Layered architecture is the traditional approach — think presentation → business logic → data access, stacked top to bottom. Each layer depends on the one directly below it. Dependencies flow downward. The data layer knows nothing about the business layer, and the business layer knows nothing about the presentation. It's straightforward, but it means your business logic depends directly on your data implementation. Change your database, and your business layer feels it.

Clean architecture inverts that dependency. The domain layer sits at the center and depends on nothing. The repository interface lives in the domain — it defines the contract without knowing whether the implementation talks to PostgreSQL, an API, or a JSON file. The use case orchestrates domain logic. The BLoC (or controller, or whatever your framework uses) lives at the outer edge, calling inward. Dependencies point toward the center, not downward.

The bug in this article could only happen in clean architecture, because it requires a repository interface that the use case must honor. In plain layered architecture, the use case would call the data layer's concrete implementation directly — no interface contract to mismatch against.

That extra layer of indirection — the interface — is precisely what caught the error.
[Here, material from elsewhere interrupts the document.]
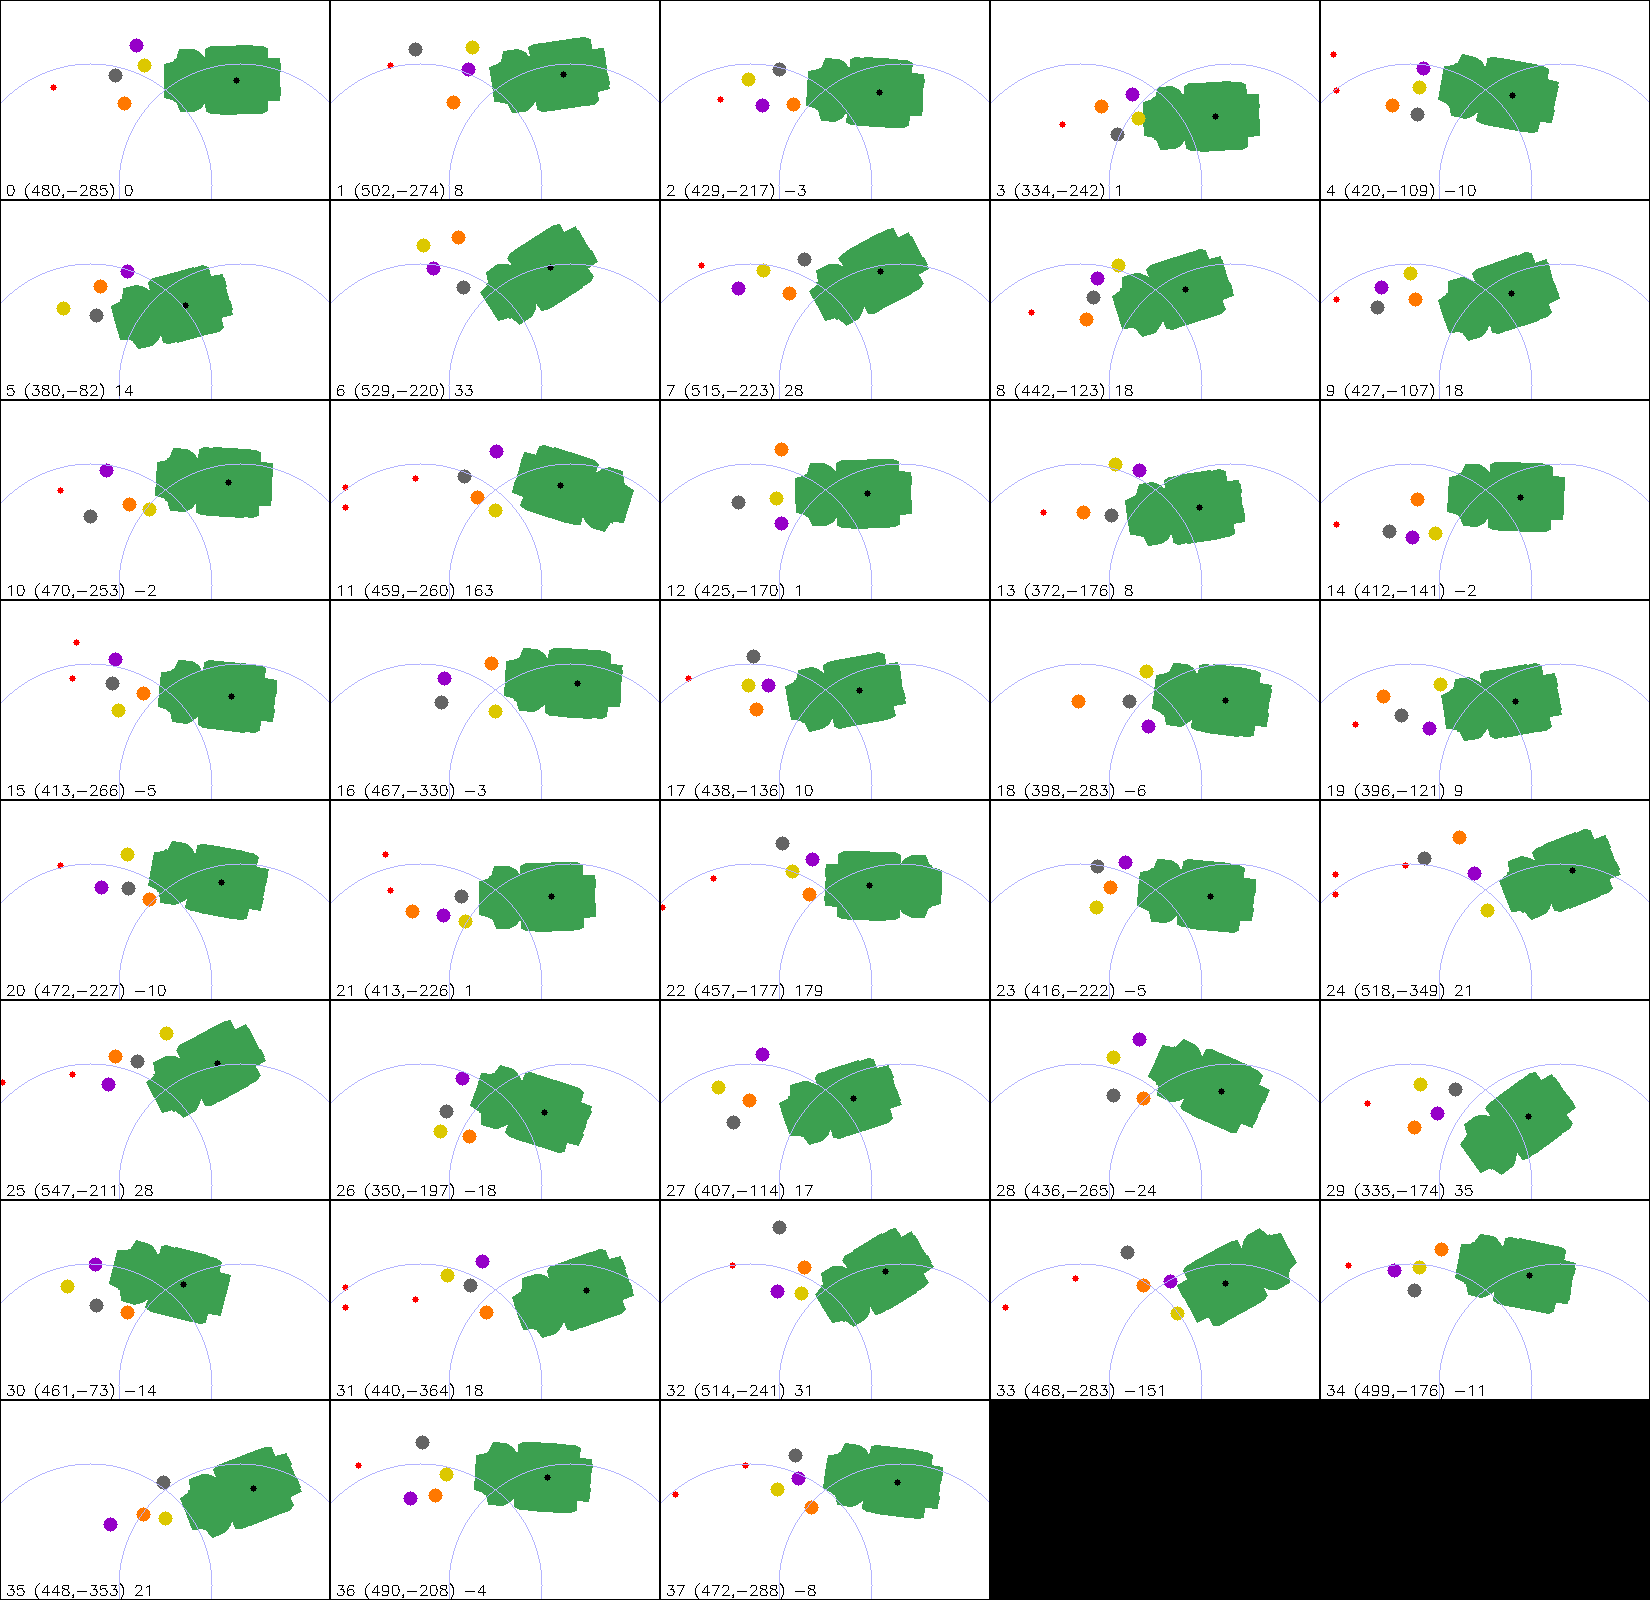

The compiler checked whether the use case honored the repository's contract and whether the BLoC honored the use case's contract. Two boundaries, two checks, five errors that would have been runtime surprises in a less structured codebase.

This is actually the best-case version of this bug. Dart's type system caught it at compile time. Five errors sounds like a lot for a single conceptual mistake, but that's five problems caught before the app ran, before a user saw wrong search results, before you spent an afternoon debugging why page 2 returns page 1 data. The same inconsistency in a dynamically typed language would compile silently, run with incorrect arguments, and surface as a runtime error — or worse, as subtly wrong data that passes through the system undetected.

There's one more subtlety worth noting. In the use case's broken version, page and pageSize were passed positionally to a method that expected them as named. The compiler flagged the positional overflow — but the named parameters themselves, having defaults, would have silently used page: 1 and pageSize: 20 regardless of what the caller intended. Defaults are convenient, but they can also mask a wiring mistake. If the use case had only passed query positionally and skipped page and pageSize entirely, the code would have compiled and run — always returning page 1 with 20 results, no matter what the BLoC requested. No error, no warning. Just silently wrong pagination.

The verbosity of explicit parameter labels and the required keyword aren't ceremony. They're the compiler's way of making sure that everyone who calls your function has thought carefully about what they're passing and why.